• The Star Staff

Environmental groups: LUMA Energy’s intentions are to enrich itself


By The Star Staff


The environmental organizations that make up the Renewable Energy Alliance Now charged Wednesday that LUMA Energy’s billing, which has amounted to $26.3 million in just two and a half months, shows that the company wants to enrich itself at the expense of the people of Puerto Rico through the island Electric Power Authority (PREPA).


Upon examining the LUMA Energy invoice and billing reports submitted to the Puerto Rico Energy Bureau from June to August, the Alliance highlighted that LUMA’s billing includes a total of $283,492 in attorneys’ fees, $150,000 in advertising and $301,237 for its executives.

“How many police or PREPA employees are paid for a whole year with such an amount?” said Adriana González, a grassroots organizer for Sierra Club Puerto Rico and member of the Alliance. “Even more outrageous, the reports of these LUMA invoices do not indicate the cost for each service that the company outsourced, as they should. If the invoices do not detail how much and to whom was paid with public funds, they are not justified.”


The organization also questioned why the many millions of dollars in funds assigned by the Federal Emergency Management Agency (FEMA) for the reconstruction of PREPA do not include a penny for renewable energy and warned that, as is already evidenced by this billing, the funds will enrich LUMA, as happened previously with companies such as Cobra Energy and Whitefish, which were hired to perform restoration work for PREPA.

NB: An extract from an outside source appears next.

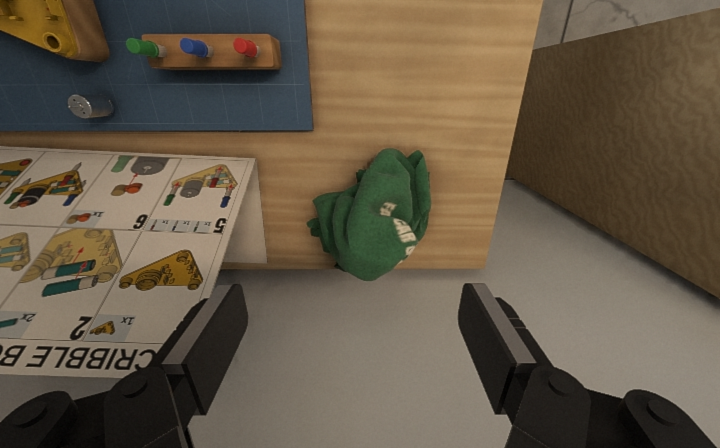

“We denounce the government of Puerto Rico for once again not prioritizing the needs of the country, since they are the ones who decide how to handle the funds under the parameters of FEMA,” González said.


Lydia Díaz, from the Yabucoeño Pro Quality of Life Committee, said “it is regrettable that this allocation of funds of almost $10 billion [in disaster aid] to transform the electrical system does not have an allocation for renewables.”


“We do not need an improvement of the obsolete system that we have, we need a true transformation that is in line with the public energy policy established by Law 17-2019 to have 100 percent energy from renewable sources by 2050,” she said.


Amy Orta Rivera, a member of the organization El Puente-Enlace Latino de Acción Climática, asked “How many solar panels could have been installed on roofs with $26 million?”


“The money is not lacking, the will is lacking,” she said. “This is why we cannot let FEMA funds enrich LUMA.”